Жизнь авиадиспетчера Дилана Брэнсона (Михиль Хёйсман) ничем не примечательна: он живет в обычном пригороде Нью–Йорка, в 7 утра встает, умывается, едет на электричке на работу — по дороге за окном мелькают изнанки промышленных зданий; эскалатор, билет, турникет — все происходит как бы само собой. В выходные дни он садится на велосипед, но тут тоже все знакомо: вот зеленщик, вот из фургона выносят мебель, вот небольшая авария и водители ругаются: "Ты что, не видишь?! — А ты куда едешь!" Однако размеренная жизнь дает сбой — в прямом смысле. В один из дней, в 2:22, время как бы на минуту приостановилось, возник зазор, трещина, из–за которой чуть не случилась авиаавария. Отстраненный от работы Дилан имеет теперь возможность повнимательнее присмотреться к окружающему миру. Как и следовало ожидать, мир оказался в некотором роде иллюзией — или проекцией, чьей–то, чужой.

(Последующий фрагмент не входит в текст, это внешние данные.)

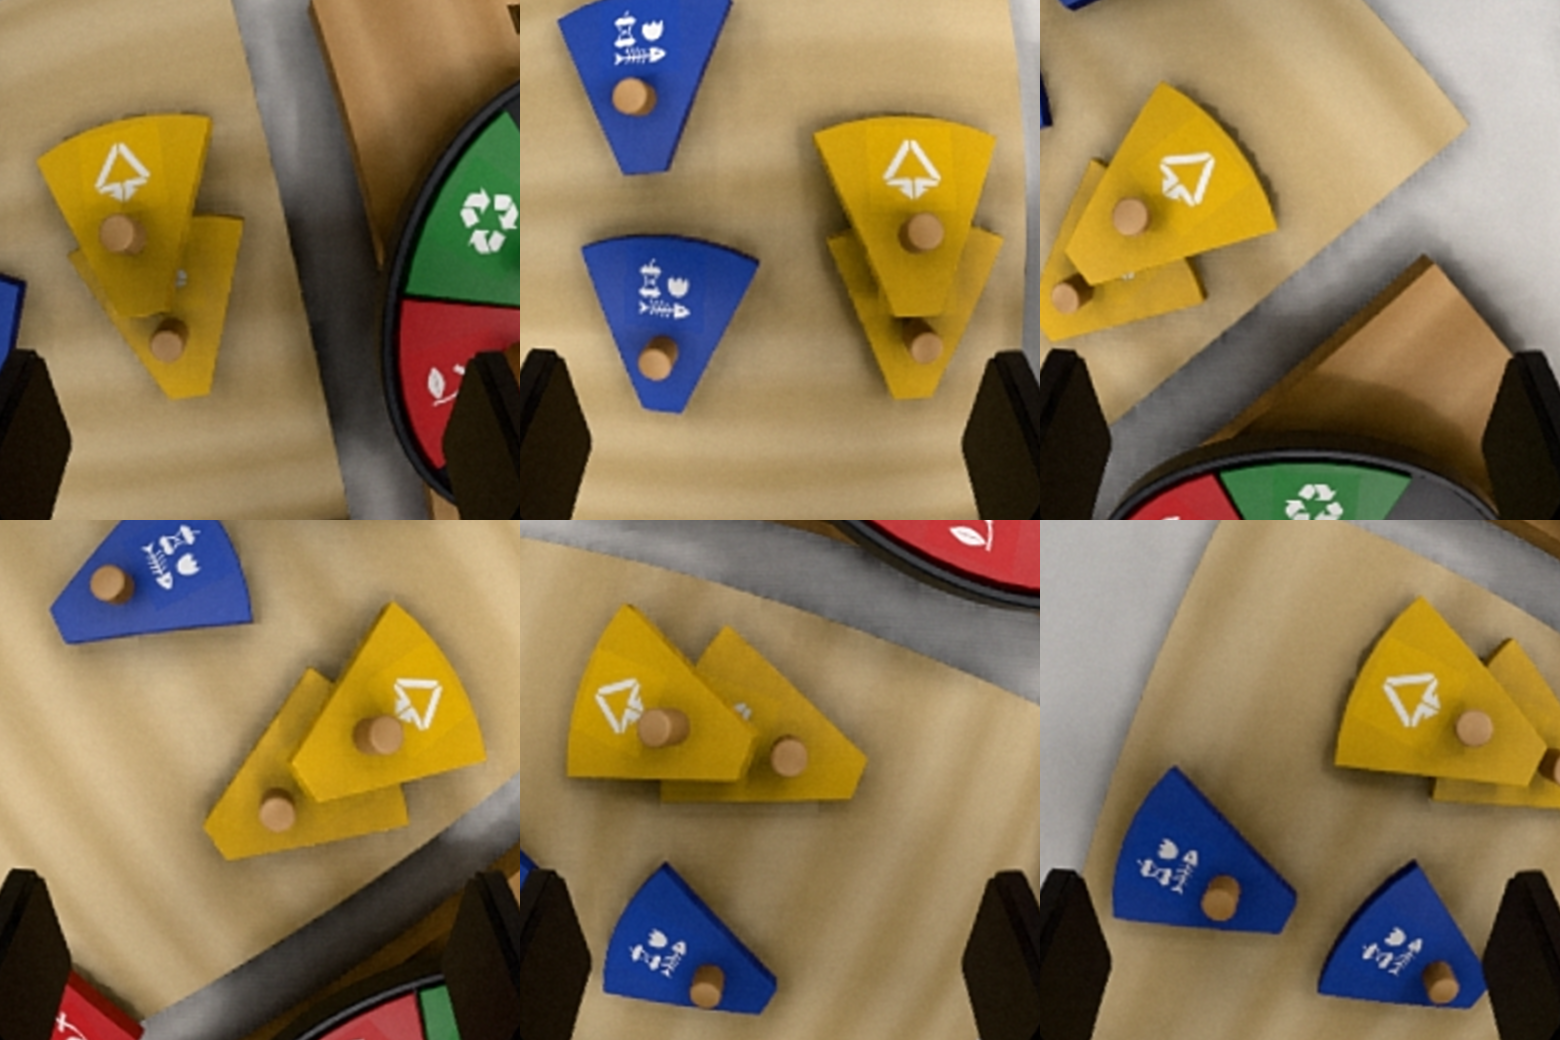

Фильм "2:22" сделан как бы из обрезков или остатков многочисленных мистических фильмов первого ряда: от самого "Дня сурка" до "Начала" Кристофера Нолана. Банальность жизни оборачивается изнаночной стороной — этот код мы хорошо знаем, тут нас вряд ли можно удивить, и любая мистика покажется нам даже более знакомой, чем, скажем, обычная жизнь Нью–Йорка. Но тут другой случай, и мы это тоже понимаем: это социальная мистика, просветительская, этическая, которая ставит перед нами вполне жизненные вопросы о нас самих, — именно это и является главным сообщением фильма.
Всякому знакомо это чувство — что он живет чьей–то чужой жизнью, надеясь наконец пожить своей собственной. Но для этого требуется какое–то усилие, а для начала нужно просто повнимательнее присмотреться к своей жизни — такой шанс и дается герою.
Это не самый выдающийся фильм в своем жанре, тут запросто можно найти нестыковки логические и сюжетные. Местами он вообще напоминает рекламу шампуней или зубной пасты. И даже два красных яблочка, положенные заботливым художником в центр кадра — чтобы немного его раскрасить, — выдают не самые большие амбиции авторов, они явно не хотят сотворить чудо, лишь его воспроизвести.
Но почему в таком случае это вызывает интерес у нас, зрителей? Все дело в том, что любые чудеса на экране, даже не слишком хорошо детализированные, прописанные, работают только в том случае, если опираются на какую–то норму. Нормой мы называем максимально широкий консенсус в обществе — в данном случае американском — по поводу того, что считать злом, а что добром. Эта норма столь привлекательна, что она считывается, угадывается нами прежде всего в любом американском фильме — даже теми, кто отвергает "американские ценности".
И именно за счет существования этой нормы могут существовать какие угодно фантастические отклонения и нарушения на экране. Мистический жанр как бы пользуется энергией, выделяемой обществом, — он пользуется чужим теплом, можно сказать, и мы, зрители, также греемся возле чужого камелька. Бессознательно нам тепло оттого, что мы верим в реальность существования этой нормы "там", пусть бы она и казалась нам иллюзорной или смешной, — а у нас такой нормы нет. Нам тепло от чужого общественного консенсуса — и именно за счет этого тепла мы верим любому, даже самому безнадежному фильму.